Simplicity was certainly not a D’Antoni hallmark. His system was so complex that either everybody bought in or there was madness. When D’Antoni was here, he was known as a natty dresser and wine-rather-than-beer kind of guy, a coach who loved coaching but maybe loved life more. Woodson is comparatively dull. He lives in White Plains and says he rarely makes it into the city except for games. (He could name only three restaurants in town: Quality Meats, Cipriani’s, and Red Rooster.) His only real distinguishing attribute is that rather epic goatee, which is so solid and rectangular that it almost looks as if it’s attached to his head by Lego. “It ain’t hard to maintain,” he says. “I’ve got a good barber.” Woodson is just an old-school guy, a gym rat, someone who coaches his ass off, and, well, that’s it.
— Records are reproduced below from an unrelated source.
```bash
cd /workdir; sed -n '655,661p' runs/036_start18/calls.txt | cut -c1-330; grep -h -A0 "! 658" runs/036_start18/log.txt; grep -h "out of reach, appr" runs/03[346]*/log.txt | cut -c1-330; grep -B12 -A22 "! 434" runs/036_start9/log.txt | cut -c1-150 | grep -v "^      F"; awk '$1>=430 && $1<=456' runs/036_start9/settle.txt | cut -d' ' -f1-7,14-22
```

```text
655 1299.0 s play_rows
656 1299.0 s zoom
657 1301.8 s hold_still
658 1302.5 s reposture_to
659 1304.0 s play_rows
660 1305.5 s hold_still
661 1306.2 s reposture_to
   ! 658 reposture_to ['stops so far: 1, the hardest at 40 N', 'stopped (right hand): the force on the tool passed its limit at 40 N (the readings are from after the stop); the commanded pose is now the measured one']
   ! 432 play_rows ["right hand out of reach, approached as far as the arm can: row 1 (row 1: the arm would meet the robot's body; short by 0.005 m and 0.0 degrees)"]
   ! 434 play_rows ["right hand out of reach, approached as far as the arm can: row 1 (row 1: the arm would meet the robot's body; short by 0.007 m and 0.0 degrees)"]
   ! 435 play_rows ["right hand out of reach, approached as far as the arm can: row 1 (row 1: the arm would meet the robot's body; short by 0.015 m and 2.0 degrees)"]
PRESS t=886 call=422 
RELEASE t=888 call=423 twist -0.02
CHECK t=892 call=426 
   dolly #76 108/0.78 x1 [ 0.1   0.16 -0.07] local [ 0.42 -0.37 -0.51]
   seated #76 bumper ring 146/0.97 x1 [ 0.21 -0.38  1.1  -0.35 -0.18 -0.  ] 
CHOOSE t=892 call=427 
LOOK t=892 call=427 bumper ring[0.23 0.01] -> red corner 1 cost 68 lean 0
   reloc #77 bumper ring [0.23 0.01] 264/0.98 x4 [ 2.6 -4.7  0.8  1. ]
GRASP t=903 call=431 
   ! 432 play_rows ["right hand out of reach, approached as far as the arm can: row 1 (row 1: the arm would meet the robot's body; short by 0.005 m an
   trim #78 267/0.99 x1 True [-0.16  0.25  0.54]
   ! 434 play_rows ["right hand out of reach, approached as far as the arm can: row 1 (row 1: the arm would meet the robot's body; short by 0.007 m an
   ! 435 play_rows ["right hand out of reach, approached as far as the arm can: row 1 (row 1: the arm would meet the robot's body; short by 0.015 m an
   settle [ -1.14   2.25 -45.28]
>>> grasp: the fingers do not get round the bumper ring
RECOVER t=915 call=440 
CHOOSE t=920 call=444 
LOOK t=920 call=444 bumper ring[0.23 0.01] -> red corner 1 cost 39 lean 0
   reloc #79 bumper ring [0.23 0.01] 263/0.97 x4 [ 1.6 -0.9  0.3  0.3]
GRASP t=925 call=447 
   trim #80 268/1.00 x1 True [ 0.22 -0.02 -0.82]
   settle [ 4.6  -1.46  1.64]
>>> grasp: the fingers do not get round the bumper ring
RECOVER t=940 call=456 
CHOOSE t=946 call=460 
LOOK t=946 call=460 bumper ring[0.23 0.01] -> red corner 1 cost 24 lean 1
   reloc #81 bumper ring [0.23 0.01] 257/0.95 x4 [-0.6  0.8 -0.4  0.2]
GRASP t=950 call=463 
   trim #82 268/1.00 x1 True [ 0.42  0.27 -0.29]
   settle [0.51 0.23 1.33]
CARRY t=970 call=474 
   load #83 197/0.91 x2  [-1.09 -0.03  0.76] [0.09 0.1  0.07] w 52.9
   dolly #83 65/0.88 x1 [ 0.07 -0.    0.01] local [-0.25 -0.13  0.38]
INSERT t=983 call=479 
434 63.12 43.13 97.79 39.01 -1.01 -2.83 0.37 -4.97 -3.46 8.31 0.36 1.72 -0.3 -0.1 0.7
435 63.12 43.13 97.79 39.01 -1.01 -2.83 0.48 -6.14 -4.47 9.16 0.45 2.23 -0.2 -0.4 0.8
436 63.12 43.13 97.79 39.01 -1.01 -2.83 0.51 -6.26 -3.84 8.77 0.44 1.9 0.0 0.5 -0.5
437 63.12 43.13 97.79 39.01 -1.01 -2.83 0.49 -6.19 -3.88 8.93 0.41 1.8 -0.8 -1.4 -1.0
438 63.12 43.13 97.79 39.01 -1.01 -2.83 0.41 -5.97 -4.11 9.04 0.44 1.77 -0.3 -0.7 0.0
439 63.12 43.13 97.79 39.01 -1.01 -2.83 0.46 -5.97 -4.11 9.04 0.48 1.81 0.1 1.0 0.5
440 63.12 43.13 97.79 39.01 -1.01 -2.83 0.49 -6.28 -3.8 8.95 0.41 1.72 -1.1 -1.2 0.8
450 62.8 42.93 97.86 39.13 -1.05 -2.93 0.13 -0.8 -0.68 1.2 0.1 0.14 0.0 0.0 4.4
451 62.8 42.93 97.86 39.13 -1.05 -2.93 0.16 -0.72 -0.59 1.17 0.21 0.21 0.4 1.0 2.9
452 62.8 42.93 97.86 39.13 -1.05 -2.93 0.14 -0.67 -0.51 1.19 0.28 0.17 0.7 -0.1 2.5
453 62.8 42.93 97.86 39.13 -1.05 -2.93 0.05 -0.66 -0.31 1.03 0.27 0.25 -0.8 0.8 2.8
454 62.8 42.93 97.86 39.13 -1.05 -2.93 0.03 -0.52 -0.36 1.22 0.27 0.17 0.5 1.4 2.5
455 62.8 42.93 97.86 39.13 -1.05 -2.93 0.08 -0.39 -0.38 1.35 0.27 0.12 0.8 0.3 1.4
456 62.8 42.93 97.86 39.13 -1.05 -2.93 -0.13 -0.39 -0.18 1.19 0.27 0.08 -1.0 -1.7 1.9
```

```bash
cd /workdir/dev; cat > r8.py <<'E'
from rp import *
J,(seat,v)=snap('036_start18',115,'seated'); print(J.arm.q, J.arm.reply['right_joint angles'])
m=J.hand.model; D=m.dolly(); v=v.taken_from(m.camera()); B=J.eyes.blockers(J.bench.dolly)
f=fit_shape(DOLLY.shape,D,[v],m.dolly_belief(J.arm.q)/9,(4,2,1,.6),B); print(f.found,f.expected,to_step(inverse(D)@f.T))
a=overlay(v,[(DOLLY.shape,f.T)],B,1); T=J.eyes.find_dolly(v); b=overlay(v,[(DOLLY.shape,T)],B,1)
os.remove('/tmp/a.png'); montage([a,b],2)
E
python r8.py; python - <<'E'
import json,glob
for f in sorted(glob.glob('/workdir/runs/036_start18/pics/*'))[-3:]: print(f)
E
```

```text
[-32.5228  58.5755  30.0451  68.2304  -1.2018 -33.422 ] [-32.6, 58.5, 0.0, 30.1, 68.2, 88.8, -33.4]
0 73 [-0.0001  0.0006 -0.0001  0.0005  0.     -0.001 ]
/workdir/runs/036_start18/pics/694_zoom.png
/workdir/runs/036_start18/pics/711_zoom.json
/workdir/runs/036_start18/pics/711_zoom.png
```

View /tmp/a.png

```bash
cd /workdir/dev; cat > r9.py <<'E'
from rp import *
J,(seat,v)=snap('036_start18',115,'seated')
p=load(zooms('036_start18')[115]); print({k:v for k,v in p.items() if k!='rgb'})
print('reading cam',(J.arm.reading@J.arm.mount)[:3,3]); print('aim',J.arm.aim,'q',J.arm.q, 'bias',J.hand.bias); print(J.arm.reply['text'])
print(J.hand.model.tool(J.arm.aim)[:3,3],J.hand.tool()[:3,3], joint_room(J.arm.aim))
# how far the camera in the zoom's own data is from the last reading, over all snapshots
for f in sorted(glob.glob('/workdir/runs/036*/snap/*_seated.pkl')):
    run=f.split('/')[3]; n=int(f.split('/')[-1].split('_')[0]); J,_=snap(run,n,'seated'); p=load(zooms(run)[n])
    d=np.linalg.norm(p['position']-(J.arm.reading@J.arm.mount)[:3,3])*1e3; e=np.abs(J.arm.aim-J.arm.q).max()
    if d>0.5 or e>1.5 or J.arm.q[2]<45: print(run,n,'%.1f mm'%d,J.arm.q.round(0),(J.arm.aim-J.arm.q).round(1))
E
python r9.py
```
So will that work? The Knicks have had so much drama the past few years—the past few months—that it would seem impossible for Woodson, or anyone, not to get caught up in it. Already the team has faced another Amar’e Stoudemire knee injury, and with Rasheed Wallace around, you know something is going to happen.

But then again, that is why Woodson is here and why he might be the perfect coach for this team. Whatever happens, he keeps everything focused on the comparatively boring world of actual basketball. No fire extinguishers, no Linsanity, no backroom backbiting. Just thirteen guys trying to win games. Nothing else matters.

Of course, even if everything goes perfectly for the Knicks—if Woodson clamps down on outside issues, if the oldest team in NBA history stays healthy all year, if everybody buys into the 100-points-or-less maxim, if the Knicks have the season of Jim Dolan’s dreams—it’s unclear if that will be enough. The Miami Heat are still the best team in the NBA by a wide margin, and the Knicks don’t look, even at their best, to be in a position to seriously challenge them. That’s not to mention the Thunder or the Lakers out West, the Celtics or Pacers in the East, or, for that matter, the upstart immigrants across the bridge, in their new Jay-Z-endorsed home.

Sitting behind his desk, Woodson makes no Rex Ryan–like championship guarantees or even vague predictions. Instead, he says: “I feel real good about our chances and the makeup of our ball club. I’m anxious to see how far we can go.” It’s boilerplate, drama-free coachspeak. Finally.